Although the output of the three line definition logic units has the same form, the second line generation logic takes significantly longer to produce the output than does the first and third line definition logic because of the setup and execution time for processing the line definition algorithm.
The updating of the X and Y counters is controlled, in response to the output of the appropriate line definition logic by the plotting logic 58. The current values of the X and Y registers are output at 64 from the plotting logic for identifying the current pixel position to be plotted as explained below.

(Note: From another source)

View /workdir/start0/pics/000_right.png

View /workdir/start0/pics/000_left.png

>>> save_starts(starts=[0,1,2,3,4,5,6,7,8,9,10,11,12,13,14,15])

The detailed implementation of a line generator in accordance with the present invention may take many forms. FIG. 5 shows an overview of a workstation in which the present invention is implemented. The workstation comprises a central processing unit 70 in the form of a conventional microprocessor and a number of other units connected thereto in a conventional manner by a system bus. The system bus comprises a data bus 74, and address bus 76 and a control bus 78. Connected to the system bus is a random access memory (RAM) 80 and read only storage (ROS) 81. An I/0 adapter 82 is provided for connecting the system bus to peripheral devices 84 such as disk units. Similarly, a communications adapter 86 is provided for connecting the workstation to external processors (e.g. a host computer). A keyboard 90 is connected to the system bus via a keyboard adapter 88 and, in the same way, a display device 94 is connected to the system bus via a display adapter 92. As the computing hardware is, in present implementation of the invention, conventional, no further details thereof need be given.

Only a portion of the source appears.